Takeshi Murata // Art and The Future // 2011 // Pigment print 32.5 x 50 inches // Edition of 3 with 2 APs

Takeshi Murata: Get Your Ass to Mars
April 29 – June 11, 2011
Ratio 3 (website)
1447 Stevenson Street, San Francisco, CA, 94103, USA (map)

Ratio 3 is pleased to present Get Your Ass to Mars, new work by Takeshi Murata, on view from April 29 to June 11, 2011.
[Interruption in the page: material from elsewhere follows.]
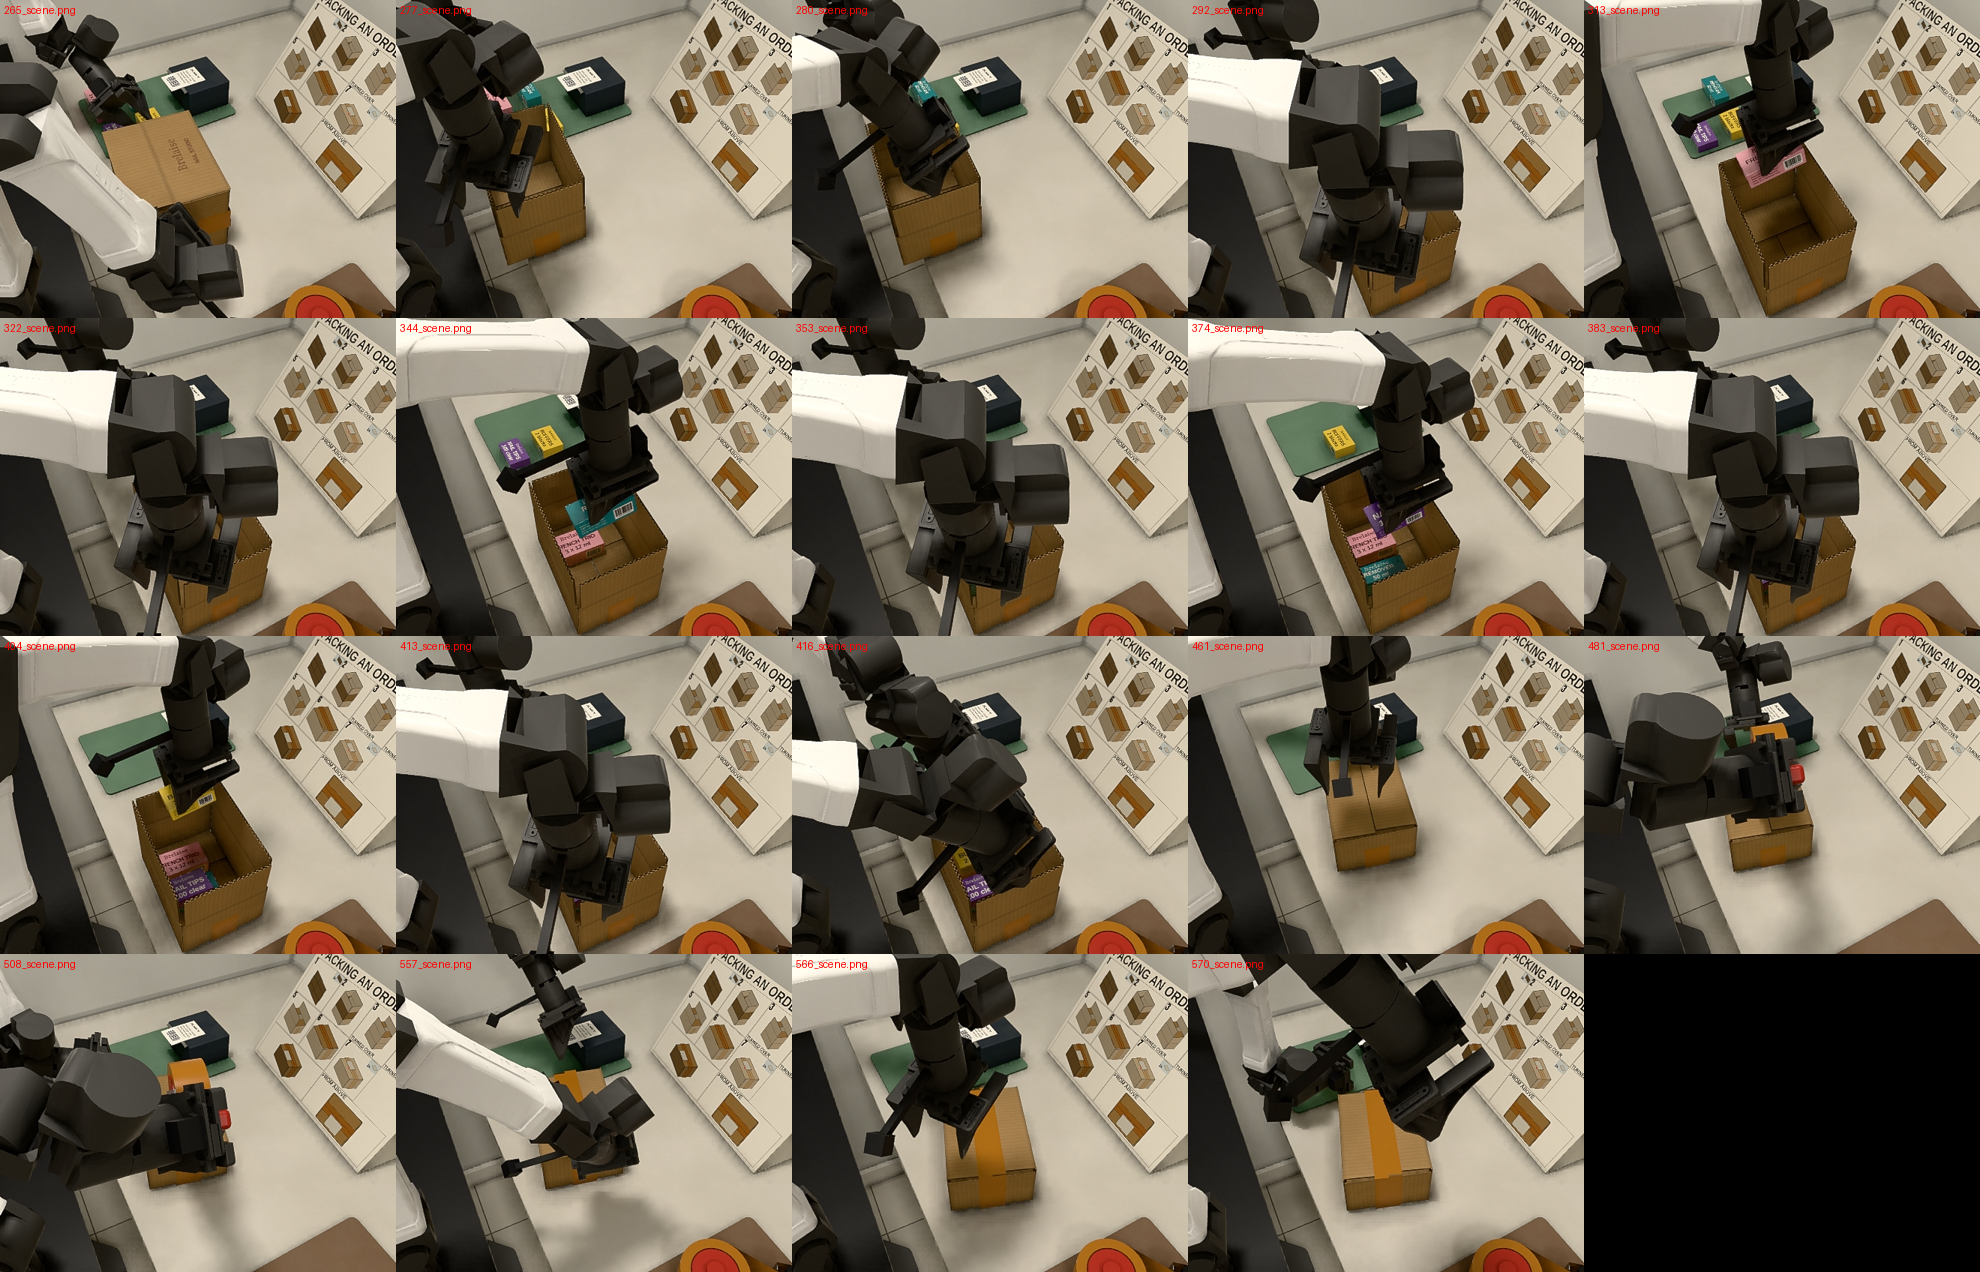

Takeshi Murata // Cyborg // 2011 // Pigment print // 28 x 42 inches // Edition of 3 with 2 APs

Takeshi Murata // Expanded Cinema // 2011 // Pigment print // 27.43 x 42 inches // Edition of 3 with 2 APs

Takeshi Murata // Golden Banana // 2011 // Pigment print // 30.45 x 42 inches // Edition of 3 with 2 APs

Takeshi Murata // Gumbone and Coke // 2011 // Pigment print // 23.2 x 32 inches // Edition of 3 with 2 APs

Takeshi Murata // Jazz Funeral // 2011 // Pigment print // 23.2 x 32 inches // Edition of 3 with 2 APs

Takeshi Murata // The Heretic // 2011 // Pigment print // 27.3 x 42 inches // edition of 3 with 2 APs

Takeshi Murata // Salon Kitty // 2011 // Pigment print // 27.3 x 42 inches // Edition of 3 with 2 APs

Takeshi Murata The Sisterhood // 2011 // Pigment print // 23.2 x 32 inches // Edition of 3 with 2 APs

Honestly, I guess I’m either credulous or oblivious with realist computer art these days: I was trusting these were photographs taken at the exhibit IRL, one of my initial reactions being, “Does Takeshi have to cut fresh oranges everyday for the ‘Art and Future’ piece?” (irl?) In real life or not, this is impressive, alluring work, and for those in San Francisco — or California — you should make yer merry way to SF and visit Ratio 3 for Takeshi Murata’s “Get Your Ass to Mars” exhibit, which shows April 29 – June 11, 2011. The exhibit gleans its title from a line of movie dialogue, spoken by Arnold Schwartzenager, in Total Recall (1990), directed by Paul Verhoeven, a personal favorite.

Fun fact: Total Recall is such a favorite that I acted a scene from it in my Acting for Camera course in film school. James Franco was in that class as well, for he is enrolled in septendecim schools simultaneously.

More on the exhibit:

For this exhibition, Murata will present a new series of prints using imagery rendered entirely on the computer. As in his previous work, Murata uses objects that already exist in the world, playing with their inherent narratives and associations. Murata’s still lifes are composed of arranged objects such as VHS cassette tapes, fruit, skulls, cracked iPhones, musical instruments, and beer bottles. He places these objects in a virtual space that appears eerily real, accentuating their strange relationships with each other as they rest in a timeless abstract space. With these prints, Murata moves in the opposite direction of time-based video, emphasizing stillness, tension and pictorial illusion.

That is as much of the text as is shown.